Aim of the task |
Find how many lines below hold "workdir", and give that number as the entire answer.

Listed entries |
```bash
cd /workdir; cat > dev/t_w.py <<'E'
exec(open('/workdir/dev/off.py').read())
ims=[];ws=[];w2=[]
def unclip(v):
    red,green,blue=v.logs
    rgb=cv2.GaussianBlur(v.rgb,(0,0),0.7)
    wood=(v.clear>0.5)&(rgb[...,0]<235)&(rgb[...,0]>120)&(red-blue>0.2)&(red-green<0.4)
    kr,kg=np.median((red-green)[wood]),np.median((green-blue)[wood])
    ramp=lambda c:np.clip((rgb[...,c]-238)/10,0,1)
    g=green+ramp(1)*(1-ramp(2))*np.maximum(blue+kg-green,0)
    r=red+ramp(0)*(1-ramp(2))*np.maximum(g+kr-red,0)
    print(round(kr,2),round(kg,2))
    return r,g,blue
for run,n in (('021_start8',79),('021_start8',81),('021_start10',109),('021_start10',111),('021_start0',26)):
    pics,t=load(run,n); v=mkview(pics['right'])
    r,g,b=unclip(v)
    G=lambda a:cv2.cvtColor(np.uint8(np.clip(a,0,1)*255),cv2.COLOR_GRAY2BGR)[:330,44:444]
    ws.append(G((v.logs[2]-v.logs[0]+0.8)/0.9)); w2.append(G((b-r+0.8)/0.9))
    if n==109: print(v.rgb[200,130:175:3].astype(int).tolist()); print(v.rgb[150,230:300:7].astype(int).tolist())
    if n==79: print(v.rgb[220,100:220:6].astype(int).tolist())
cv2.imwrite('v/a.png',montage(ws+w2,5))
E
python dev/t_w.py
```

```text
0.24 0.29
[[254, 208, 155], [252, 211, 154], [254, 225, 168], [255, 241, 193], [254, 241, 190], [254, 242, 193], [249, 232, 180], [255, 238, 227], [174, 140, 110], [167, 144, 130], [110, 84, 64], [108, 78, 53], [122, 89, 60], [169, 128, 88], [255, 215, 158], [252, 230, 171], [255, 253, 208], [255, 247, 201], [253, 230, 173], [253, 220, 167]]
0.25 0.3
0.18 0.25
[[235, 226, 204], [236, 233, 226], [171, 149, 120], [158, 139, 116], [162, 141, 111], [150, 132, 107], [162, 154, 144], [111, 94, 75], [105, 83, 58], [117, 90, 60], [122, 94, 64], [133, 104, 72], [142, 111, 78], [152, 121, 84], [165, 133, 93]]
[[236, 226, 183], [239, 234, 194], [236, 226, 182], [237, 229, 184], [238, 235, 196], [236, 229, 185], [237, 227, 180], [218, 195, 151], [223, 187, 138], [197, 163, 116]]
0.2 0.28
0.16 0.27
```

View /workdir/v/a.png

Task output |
3